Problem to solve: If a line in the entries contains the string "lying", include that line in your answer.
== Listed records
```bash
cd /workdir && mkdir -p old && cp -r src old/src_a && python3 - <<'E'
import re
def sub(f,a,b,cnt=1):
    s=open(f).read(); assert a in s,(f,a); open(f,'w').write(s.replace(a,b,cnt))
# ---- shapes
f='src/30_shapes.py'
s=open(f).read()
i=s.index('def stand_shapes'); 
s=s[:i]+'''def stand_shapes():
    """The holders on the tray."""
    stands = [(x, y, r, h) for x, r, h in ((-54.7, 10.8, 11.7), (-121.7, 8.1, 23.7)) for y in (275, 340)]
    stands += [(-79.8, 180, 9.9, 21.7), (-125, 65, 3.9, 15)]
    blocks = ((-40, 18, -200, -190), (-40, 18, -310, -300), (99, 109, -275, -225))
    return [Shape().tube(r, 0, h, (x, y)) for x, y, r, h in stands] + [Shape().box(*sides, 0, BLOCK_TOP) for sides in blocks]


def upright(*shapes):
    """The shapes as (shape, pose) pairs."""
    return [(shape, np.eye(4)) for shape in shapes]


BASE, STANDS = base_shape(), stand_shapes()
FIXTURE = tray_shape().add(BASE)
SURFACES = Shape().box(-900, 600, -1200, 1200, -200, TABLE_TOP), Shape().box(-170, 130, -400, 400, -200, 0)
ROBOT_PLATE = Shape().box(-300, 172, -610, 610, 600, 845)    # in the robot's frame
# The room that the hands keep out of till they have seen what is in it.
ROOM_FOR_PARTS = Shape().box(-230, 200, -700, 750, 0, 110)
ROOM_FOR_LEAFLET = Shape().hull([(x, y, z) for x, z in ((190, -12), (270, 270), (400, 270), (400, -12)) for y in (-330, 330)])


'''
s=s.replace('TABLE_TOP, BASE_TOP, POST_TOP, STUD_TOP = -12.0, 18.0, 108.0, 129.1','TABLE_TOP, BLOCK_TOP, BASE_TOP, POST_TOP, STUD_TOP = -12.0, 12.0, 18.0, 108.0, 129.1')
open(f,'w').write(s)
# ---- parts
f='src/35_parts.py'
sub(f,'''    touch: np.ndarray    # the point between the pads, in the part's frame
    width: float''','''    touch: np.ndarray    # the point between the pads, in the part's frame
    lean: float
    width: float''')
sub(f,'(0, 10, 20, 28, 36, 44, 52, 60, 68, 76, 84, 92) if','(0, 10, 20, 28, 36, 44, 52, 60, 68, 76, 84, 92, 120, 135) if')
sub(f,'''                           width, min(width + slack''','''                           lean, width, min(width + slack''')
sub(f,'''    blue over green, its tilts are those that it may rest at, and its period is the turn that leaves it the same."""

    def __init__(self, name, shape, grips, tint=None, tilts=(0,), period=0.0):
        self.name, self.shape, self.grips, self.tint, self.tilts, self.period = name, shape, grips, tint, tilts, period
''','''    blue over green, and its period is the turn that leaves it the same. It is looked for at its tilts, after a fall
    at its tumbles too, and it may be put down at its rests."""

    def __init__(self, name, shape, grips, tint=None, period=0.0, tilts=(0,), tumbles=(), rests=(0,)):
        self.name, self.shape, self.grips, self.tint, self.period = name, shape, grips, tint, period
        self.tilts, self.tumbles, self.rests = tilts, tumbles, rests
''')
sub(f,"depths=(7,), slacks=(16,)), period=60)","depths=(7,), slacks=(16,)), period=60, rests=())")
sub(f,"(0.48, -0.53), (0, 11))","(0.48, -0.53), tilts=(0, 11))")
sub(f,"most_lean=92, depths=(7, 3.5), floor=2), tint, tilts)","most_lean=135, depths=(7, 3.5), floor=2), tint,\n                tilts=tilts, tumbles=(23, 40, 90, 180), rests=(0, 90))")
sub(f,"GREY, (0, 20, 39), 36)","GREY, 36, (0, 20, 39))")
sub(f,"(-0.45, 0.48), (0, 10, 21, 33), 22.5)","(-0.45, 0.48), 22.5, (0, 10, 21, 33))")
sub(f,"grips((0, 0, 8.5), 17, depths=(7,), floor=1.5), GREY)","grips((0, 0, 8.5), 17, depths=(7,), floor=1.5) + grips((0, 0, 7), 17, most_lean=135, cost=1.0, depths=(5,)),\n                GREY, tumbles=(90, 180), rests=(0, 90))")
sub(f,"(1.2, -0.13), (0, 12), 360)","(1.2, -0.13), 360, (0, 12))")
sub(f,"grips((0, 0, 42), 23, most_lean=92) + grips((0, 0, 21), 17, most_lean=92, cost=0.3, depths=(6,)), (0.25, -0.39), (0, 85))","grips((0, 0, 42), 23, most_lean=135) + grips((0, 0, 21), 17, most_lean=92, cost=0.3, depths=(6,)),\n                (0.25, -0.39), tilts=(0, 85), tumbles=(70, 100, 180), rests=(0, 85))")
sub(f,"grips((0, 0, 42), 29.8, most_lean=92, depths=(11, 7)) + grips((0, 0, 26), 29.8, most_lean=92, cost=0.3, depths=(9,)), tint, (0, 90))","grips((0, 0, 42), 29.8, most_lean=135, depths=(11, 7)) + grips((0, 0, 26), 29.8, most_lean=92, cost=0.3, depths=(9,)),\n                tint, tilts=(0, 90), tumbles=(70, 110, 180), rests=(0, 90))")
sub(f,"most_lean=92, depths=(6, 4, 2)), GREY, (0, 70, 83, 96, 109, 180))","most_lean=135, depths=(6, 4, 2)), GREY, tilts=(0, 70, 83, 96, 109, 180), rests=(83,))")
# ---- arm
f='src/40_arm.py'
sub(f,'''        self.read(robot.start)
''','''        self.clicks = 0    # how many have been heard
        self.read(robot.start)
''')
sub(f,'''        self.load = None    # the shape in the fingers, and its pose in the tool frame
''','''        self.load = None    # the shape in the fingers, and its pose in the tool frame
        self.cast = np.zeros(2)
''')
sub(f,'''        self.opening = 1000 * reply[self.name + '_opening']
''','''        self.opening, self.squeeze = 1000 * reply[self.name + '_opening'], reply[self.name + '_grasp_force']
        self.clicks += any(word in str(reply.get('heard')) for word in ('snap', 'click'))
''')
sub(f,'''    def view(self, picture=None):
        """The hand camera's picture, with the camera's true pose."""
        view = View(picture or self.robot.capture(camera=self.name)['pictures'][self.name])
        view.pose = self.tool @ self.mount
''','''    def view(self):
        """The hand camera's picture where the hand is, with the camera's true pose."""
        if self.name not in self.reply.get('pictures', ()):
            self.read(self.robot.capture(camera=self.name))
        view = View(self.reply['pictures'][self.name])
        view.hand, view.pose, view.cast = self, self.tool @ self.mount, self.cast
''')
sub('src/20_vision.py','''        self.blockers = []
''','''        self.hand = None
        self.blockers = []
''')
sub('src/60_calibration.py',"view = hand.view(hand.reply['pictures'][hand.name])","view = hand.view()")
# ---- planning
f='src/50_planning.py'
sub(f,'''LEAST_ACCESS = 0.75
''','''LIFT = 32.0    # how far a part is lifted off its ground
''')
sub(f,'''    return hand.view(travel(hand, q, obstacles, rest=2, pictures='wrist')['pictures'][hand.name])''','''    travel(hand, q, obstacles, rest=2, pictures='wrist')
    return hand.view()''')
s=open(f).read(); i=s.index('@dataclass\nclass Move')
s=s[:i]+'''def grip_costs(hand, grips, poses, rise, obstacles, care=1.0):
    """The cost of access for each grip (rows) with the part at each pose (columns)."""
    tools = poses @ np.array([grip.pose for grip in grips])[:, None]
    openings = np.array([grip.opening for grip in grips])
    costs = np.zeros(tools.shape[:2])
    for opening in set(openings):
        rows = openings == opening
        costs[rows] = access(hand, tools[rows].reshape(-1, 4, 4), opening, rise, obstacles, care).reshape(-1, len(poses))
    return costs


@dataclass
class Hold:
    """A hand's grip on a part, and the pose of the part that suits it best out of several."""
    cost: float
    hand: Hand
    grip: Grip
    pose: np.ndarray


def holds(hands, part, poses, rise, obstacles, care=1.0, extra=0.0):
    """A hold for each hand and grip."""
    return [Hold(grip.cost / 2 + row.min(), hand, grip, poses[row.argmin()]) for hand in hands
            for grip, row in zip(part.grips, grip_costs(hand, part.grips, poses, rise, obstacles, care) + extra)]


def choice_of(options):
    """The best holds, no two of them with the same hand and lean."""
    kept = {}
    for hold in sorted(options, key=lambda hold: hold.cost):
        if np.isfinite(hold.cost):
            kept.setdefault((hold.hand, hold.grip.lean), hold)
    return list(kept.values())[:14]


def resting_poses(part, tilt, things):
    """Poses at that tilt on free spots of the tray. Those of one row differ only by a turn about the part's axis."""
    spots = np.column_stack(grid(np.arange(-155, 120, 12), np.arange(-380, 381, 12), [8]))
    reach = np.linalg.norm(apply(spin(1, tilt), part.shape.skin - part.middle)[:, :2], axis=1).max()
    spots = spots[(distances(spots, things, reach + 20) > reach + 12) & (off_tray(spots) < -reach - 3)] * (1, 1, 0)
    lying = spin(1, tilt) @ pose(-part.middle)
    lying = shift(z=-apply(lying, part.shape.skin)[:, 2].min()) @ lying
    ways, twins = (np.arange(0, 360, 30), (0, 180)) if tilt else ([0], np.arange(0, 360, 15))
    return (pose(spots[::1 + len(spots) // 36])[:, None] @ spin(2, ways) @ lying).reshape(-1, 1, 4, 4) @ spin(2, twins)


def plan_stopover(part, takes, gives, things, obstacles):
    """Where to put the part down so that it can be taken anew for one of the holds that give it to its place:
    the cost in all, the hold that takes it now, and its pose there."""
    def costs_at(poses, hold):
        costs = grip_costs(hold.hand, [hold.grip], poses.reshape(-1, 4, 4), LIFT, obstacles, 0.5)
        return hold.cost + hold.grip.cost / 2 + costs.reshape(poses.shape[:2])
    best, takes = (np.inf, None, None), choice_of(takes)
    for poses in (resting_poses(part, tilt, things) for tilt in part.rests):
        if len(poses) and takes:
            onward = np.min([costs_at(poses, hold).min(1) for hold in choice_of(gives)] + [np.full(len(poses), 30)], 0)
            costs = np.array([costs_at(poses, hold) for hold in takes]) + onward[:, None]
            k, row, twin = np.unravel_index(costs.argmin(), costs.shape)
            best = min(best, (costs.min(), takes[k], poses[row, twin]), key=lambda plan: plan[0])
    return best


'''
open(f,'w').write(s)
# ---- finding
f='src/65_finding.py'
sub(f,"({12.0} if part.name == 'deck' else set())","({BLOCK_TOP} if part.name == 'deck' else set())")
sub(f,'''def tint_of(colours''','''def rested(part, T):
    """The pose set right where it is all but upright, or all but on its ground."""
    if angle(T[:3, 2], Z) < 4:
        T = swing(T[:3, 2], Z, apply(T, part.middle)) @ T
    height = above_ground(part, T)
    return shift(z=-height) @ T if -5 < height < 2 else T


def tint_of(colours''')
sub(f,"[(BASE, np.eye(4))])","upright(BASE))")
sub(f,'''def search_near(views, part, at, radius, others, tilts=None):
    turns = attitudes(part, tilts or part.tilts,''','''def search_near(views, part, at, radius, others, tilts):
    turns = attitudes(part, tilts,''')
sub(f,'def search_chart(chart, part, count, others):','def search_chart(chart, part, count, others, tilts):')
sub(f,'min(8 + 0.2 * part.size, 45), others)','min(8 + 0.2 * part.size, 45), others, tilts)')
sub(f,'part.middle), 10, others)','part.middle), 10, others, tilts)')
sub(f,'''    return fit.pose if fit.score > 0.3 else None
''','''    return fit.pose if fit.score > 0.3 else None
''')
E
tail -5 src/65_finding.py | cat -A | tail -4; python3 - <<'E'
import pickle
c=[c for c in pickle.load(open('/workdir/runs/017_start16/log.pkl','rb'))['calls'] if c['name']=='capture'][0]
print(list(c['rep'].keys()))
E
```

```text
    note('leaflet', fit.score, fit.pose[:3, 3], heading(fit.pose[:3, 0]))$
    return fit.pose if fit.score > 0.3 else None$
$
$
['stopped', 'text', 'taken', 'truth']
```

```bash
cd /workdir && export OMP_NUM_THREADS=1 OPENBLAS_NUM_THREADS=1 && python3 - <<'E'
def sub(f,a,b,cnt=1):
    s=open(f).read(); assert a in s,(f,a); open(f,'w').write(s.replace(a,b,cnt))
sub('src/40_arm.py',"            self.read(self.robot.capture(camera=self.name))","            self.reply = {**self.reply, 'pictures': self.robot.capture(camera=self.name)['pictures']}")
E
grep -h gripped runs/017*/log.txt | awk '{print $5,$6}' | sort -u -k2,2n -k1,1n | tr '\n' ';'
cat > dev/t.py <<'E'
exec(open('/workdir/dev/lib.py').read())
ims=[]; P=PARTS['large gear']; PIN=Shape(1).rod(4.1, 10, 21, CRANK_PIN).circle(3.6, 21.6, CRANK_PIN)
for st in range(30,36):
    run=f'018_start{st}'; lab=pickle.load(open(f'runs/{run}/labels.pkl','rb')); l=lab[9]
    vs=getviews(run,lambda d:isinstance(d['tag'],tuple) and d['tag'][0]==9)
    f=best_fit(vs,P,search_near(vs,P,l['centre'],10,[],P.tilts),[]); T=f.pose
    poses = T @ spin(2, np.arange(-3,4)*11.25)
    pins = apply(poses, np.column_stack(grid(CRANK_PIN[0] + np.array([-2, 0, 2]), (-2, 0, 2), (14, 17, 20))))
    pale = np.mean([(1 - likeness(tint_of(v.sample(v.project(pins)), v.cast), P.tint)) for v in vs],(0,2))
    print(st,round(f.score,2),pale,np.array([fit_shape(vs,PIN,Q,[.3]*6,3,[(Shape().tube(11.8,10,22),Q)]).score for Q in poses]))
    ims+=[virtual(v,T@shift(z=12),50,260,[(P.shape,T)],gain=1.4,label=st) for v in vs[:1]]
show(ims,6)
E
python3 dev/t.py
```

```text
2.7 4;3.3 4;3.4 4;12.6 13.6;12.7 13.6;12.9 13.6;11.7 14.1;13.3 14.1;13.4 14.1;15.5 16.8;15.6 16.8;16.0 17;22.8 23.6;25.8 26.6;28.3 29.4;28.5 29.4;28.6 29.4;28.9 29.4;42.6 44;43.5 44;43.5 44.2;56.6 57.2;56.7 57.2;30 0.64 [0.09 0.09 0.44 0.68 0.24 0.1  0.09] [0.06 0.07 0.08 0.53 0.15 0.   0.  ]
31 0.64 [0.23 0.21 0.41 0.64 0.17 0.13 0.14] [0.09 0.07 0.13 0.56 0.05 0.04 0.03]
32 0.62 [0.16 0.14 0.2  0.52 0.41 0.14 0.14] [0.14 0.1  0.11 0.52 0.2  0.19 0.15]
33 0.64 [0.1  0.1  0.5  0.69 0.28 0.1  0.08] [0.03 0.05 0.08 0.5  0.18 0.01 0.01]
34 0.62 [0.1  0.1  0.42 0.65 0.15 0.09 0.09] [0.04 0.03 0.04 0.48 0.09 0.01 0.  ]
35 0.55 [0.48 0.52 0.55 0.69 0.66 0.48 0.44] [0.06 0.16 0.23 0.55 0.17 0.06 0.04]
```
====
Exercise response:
    lying = spin(1, tilt) @ pose(-part.middle)
    lying = shift(z=-apply(lying, part.shape.skin)[:, 2].min()) @ lying
    return (pose(spots[::1 + len(spots) // 36])[:, None] @ spin(2, ways) @ lying).reshape(-1, 1, 4, 4) @ spin(2, twins)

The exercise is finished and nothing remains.